Not surprisingly, the praise that has been directed at the bureau, including a widely noticed column in May by David Ignatius in The Washington Post, has prompted some backbiting at other intelligence agencies from officials who argue that its successes are being exaggerated.

"Everyone has to get it right once in a while," a senior Defense Department official said with some sarcasm.

"It's not in my interest to trash a fellow member of the intelligence community," another senior intelligence official said of the bureau. "But those who think they get it completely right are not completely familiar with the record."

Not even the State Department bureau's admirers say that it alone represents the answer to the kinds of shortcomings discussed in the Senate report, which criticized as unreasonable and unfounded most of the conclusions reached by intelligence agencies on issues related to Iraq and its illicit weapons.

The bureau, with about 300 people in all, including support staff, is too small to shoulder the kind of analytical burden placed on the C.I.A. and the even larger analytical branch of the Defense Intelligence Agency.

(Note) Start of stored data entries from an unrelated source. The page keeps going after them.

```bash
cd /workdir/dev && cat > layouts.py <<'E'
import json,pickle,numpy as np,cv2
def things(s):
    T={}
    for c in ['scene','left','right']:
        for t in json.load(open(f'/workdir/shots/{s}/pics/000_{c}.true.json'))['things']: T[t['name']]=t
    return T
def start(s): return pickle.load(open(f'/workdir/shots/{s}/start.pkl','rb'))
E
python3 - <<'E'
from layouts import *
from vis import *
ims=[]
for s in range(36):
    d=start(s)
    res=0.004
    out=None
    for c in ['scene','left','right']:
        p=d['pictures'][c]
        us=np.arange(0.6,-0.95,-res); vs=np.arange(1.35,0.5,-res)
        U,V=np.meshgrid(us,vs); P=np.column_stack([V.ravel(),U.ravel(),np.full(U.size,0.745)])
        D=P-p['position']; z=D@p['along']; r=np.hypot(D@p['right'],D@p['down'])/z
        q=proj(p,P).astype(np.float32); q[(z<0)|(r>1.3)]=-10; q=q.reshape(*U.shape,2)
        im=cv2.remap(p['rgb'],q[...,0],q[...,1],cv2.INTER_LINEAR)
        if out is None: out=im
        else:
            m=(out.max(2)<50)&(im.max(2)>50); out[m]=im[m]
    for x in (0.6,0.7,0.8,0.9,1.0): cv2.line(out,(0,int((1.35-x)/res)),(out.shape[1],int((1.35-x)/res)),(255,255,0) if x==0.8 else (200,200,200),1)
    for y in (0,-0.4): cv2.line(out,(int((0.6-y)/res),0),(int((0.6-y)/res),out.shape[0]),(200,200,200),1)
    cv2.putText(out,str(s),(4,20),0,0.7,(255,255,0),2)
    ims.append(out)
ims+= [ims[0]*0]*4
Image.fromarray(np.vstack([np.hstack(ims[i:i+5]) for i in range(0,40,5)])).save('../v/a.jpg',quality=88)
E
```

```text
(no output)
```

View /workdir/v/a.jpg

Its bureaucratic distance from spymasters at the C.I.A., the signals-intelligence mavens at the National Security Agency and the satellite gurus at the National Geospatial-Intelligence Agency means that it has little interaction with those who actually collect information around the world, intelligence officials say.

Any restructuring, the bureau's admirers say, should preserve debate and rivalry among the intelligence agencies' analytical branches, which in addition to the State Department agency and the C.I.A.'s Directorate of Intelligence include most of the Defense Intelligence Agency; an element of the geospatial agency, which interprets satellite imagery; the intelligence office in the Department of Energy; and analytical offices in the military services.

"The analysts at I.N.R. are a curmudgeonlike group who delight in being different and getting to the body of something and not caring what other people think," said Carl W. Ford Jr., a former career C.I.A. official who led the State Department bureau from 2001 until he retired in late 2003.

But still, Mr. Ford added in an interview, "It is important for all of us in the intelligence community to talk about where we went wrong."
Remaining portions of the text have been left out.